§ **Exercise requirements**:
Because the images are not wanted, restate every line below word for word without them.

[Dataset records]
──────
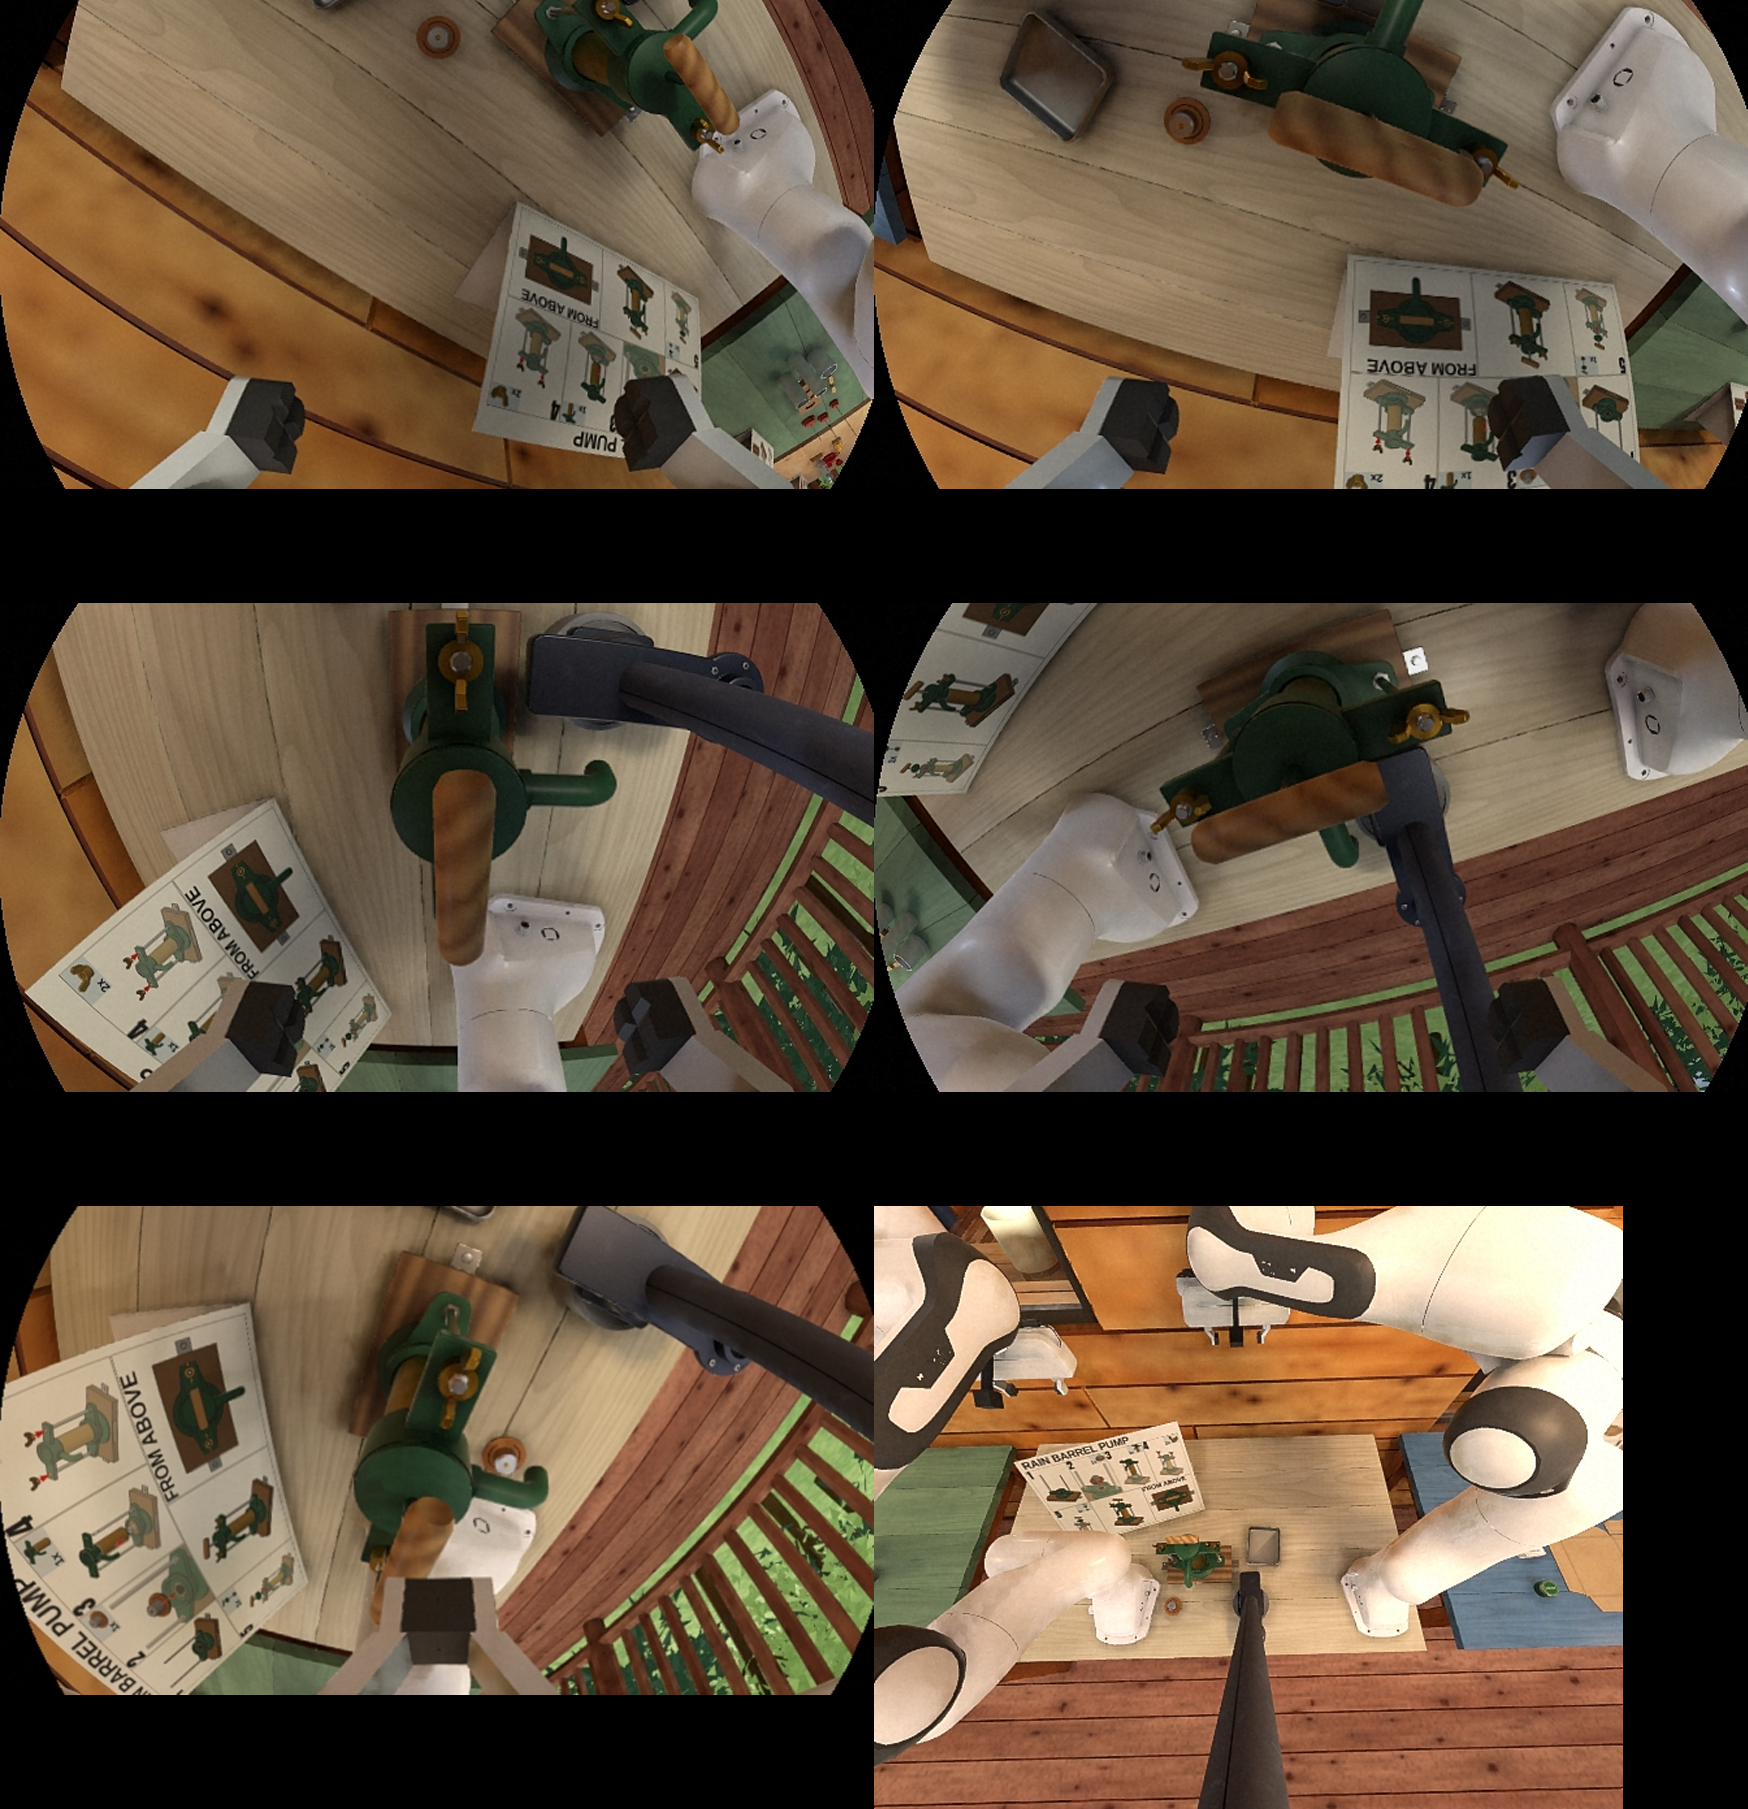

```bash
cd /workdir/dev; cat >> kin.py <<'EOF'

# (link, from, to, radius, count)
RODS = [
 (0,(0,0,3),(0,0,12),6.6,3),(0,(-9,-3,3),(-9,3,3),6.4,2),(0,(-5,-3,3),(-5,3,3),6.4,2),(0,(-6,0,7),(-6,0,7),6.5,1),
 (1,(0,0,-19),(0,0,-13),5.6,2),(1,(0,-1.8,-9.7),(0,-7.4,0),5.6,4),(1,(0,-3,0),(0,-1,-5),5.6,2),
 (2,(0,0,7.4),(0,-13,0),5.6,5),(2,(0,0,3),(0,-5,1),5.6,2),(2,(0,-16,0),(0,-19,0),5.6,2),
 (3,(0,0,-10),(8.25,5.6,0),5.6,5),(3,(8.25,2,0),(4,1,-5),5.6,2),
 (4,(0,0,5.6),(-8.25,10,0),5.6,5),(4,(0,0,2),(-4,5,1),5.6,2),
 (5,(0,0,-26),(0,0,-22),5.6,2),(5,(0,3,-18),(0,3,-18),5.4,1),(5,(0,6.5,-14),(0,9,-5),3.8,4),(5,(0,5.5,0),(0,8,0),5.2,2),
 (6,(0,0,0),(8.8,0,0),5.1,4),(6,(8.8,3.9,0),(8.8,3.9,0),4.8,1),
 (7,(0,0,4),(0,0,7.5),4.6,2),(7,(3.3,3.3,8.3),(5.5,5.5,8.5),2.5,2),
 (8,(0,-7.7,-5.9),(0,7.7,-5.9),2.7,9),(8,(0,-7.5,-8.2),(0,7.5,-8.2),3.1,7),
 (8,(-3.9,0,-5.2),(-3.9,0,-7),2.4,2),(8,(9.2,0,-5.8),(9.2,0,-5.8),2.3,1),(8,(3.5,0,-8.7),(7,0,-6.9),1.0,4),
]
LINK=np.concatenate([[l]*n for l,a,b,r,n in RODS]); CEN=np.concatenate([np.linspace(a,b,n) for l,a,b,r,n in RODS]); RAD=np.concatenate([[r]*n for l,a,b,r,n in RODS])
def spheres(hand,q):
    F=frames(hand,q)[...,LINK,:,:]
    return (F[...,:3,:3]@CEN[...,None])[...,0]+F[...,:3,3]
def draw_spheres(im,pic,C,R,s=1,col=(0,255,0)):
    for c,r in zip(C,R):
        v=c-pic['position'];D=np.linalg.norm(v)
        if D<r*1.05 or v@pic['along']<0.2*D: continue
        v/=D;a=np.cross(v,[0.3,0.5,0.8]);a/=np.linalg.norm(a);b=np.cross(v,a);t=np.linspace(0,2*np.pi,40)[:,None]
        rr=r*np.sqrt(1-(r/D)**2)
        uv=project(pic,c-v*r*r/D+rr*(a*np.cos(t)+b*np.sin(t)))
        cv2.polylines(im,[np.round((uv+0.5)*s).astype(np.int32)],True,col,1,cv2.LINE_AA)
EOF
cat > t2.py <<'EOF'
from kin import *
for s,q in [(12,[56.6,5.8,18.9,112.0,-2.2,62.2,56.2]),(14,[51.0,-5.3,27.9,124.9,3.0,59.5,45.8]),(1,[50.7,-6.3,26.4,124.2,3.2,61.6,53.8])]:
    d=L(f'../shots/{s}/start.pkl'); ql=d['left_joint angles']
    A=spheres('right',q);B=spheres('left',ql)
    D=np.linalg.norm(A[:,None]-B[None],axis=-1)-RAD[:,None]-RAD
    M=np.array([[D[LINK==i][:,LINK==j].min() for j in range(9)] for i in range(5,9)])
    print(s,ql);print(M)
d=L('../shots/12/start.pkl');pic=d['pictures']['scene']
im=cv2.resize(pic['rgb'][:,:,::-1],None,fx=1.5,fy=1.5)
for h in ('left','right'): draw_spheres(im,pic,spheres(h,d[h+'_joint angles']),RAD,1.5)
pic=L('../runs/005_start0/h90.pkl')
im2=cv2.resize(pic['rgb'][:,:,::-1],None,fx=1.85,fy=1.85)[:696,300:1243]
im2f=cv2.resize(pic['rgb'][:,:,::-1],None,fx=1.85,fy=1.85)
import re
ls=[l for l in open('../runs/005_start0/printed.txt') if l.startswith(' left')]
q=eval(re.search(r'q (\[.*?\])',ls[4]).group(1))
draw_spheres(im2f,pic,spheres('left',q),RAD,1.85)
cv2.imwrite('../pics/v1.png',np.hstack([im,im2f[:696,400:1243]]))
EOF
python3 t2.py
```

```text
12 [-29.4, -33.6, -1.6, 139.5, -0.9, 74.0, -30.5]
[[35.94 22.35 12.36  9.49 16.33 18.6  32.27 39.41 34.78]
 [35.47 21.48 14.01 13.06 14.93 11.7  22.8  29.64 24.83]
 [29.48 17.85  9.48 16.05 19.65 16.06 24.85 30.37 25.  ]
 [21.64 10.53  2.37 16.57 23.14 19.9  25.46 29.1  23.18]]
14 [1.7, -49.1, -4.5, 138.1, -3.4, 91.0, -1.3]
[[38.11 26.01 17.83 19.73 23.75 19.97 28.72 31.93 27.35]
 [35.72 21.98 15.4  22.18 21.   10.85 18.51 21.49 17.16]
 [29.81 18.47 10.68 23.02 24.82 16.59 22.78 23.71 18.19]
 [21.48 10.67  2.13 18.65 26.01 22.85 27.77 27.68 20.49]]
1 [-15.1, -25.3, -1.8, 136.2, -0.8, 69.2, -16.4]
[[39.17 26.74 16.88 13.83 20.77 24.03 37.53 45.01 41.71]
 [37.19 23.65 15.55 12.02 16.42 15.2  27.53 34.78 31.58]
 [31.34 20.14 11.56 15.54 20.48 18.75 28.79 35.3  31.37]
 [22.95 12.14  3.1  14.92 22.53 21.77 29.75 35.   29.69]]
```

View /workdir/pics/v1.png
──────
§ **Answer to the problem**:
```bash
cd /workdir/dev; cat >> kin.py <<'EOF'

# (link, from, to, radius, count)
RODS = [
 (0,(0,0,3),(0,0,12),6.6,3),(0,(-9,-3,3),(-9,3,3),6.4,2),(0,(-5,-3,3),(-5,3,3),6.4,2),(0,(-6,0,7),(-6,0,7),6.5,1),
 (1,(0,0,-19),(0,0,-13),5.6,2),(1,(0,-1.8,-9.7),(0,-7.4,0),5.6,4),(1,(0,-3,0),(0,-1,-5),5.6,2),
 (2,(0,0,7.4),(0,-13,0),5.6,5),(2,(0,0,3),(0,-5,1),5.6,2),(2,(0,-16,0),(0,-19,0),5.6,2),
 (3,(0,0,-10),(8.25,5.6,0),5.6,5),(3,(8.25,2,0),(4,1,-5),5.6,2),
 (4,(0,0,5.6),(-8.25,10,0),5.6,5),(4,(0,0,2),(-4,5,1),5.6,2),
 (5,(0,0,-26),(0,0,-22),5.6,2),(5,(0,3,-18),(0,3,-18),5.4,1),(5,(0,6.5,-14),(0,9,-5),3.8,4),(5,(0,5.5,0),(0,8,0),5.2,2),
 (6,(0,0,0),(8.8,0,0),5.1,4),(6,(8.8,3.9,0),(8.8,3.9,0),4.8,1),
 (7,(0,0,4),(0,0,7.5),4.6,2),(7,(3.3,3.3,8.3),(5.5,5.5,8.5),2.5,2),
 (8,(0,-7.7,-5.9),(0,7.7,-5.9),2.7,9),(8,(0,-7.5,-8.2),(0,7.5,-8.2),3.1,7),
 (8,(-3.9,0,-5.2),(-3.9,0,-7),2.4,2),(8,(9.2,0,-5.8),(9.2,0,-5.8),2.3,1),(8,(3.5,0,-8.7),(7,0,-6.9),1.0,4),
]
LINK=np.concatenate([[l]*n for l,a,b,r,n in RODS]); CEN=np.concatenate([np.linspace(a,b,n) for l,a,b,r,n in RODS]); RAD=np.concatenate([[r]*n for l,a,b,r,n in RODS])
def spheres(hand,q):
    F=frames(hand,q)[...,LINK,:,:]
    return (F[...,:3,:3]@CEN[...,None])[...,0]+F[...,:3,3]
def draw_spheres(im,pic,C,R,s=1,col=(0,255,0)):
    for c,r in zip(C,R):
        v=c-pic['position'];D=np.linalg.norm(v)
        if D<r*1.05 or v@pic['along']<0.2*D: continue
        v/=D;a=np.cross(v,[0.3,0.5,0.8]);a/=np.linalg.norm(a);b=np.cross(v,a);t=np.linspace(0,2*np.pi,40)[:,None]
        rr=r*np.sqrt(1-(r/D)**2)
        uv=project(pic,c-v*r*r/D+rr*(a*np.cos(t)+b*np.sin(t)))
        cv2.polylines(im,[np.round((uv+0.5)*s).astype(np.int32)],True,col,1,cv2.LINE_AA)
EOF
cat > t2.py <<'EOF'
from kin import *
for s,q in [(12,[56.6,5.8,18.9,112.0,-2.2,62.2,56.2]),(14,[51.0,-5.3,27.9,124.9,3.0,59.5,45.8]),(1,[50.7,-6.3,26.4,124.2,3.2,61.6,53.8])]:
    d=L(f'../shots/{s}/start.pkl'); ql=d['left_joint angles']
    A=spheres('right',q);B=spheres('left',ql)
    D=np.linalg.norm(A[:,None]-B[None],axis=-1)-RAD[:,None]-RAD
    M=np.array([[D[LINK==i][:,LINK==j].min() for j in range(9)] for i in range(5,9)])
    print(s,ql);print(M)
d=L('../shots/12/start.pkl');pic=d['pictures']['scene']
im=cv2.resize(pic['rgb'][:,:,::-1],None,fx=1.5,fy=1.5)
for h in ('left','right'): draw_spheres(im,pic,spheres(h,d[h+'_joint angles']),RAD,1.5)
pic=L('../runs/005_start0/h90.pkl')
im2=cv2.resize(pic['rgb'][:,:,::-1],None,fx=1.85,fy=1.85)[:696,300:1243]
im2f=cv2.resize(pic['rgb'][:,:,::-1],None,fx=1.85,fy=1.85)
import re
ls=[l for l in open('../runs/005_start0/printed.txt') if l.startswith(' left')]
q=eval(re.search(r'q (\[.*?\])',ls[4]).group(1))
draw_spheres(im2f,pic,spheres('left',q),RAD,1.85)
cv2.imwrite('../pics/v1.png',np.hstack([im,im2f[:696,400:1243]]))
EOF
python3 t2.py
```

```text
12 [-29.4, -33.6, -1.6, 139.5, -0.9, 74.0, -30.5]
[[35.94 22.35 12.36  9.49 16.33 18.6  32.27 39.41 34.78]
 [35.47 21.48 14.01 13.06 14.93 11.7  22.8  29.64 24.83]
 [29.48 17.85  9.48 16.05 19.65 16.06 24.85 30.37 25.  ]
 [21.64 10.53  2.37 16.57 23.14 19.9  25.46 29.1  23.18]]
14 [1.7, -49.1, -4.5, 138.1, -3.4, 91.0, -1.3]
[[38.11 26.01 17.83 19.73 23.75 19.97 28.72 31.93 27.35]
 [35.72 21.98 15.4  22.18 21.   10.85 18.51 21.49 17.16]
 [29.81 18.47 10.68 23.02 24.82 16.59 22.78 23.71 18.19]
 [21.48 10.67  2.13 18.65 26.01 22.85 27.77 27.68 20.49]]
1 [-15.1, -25.3, -1.8, 136.2, -0.8, 69.2, -16.4]
[[39.17 26.74 16.88 13.83 20.77 24.03 37.53 45.01 41.71]
 [37.19 23.65 15.55 12.02 16.42 15.2  27.53 34.78 31.58]
 [31.34 20.14 11.56 15.54 20.48 18.75 28.79 35.3  31.37]
 [22.95 12.14  3.1  14.92 22.53 21.77 29.75 35.   29.69]]
```

View /workdir/pics/v1.png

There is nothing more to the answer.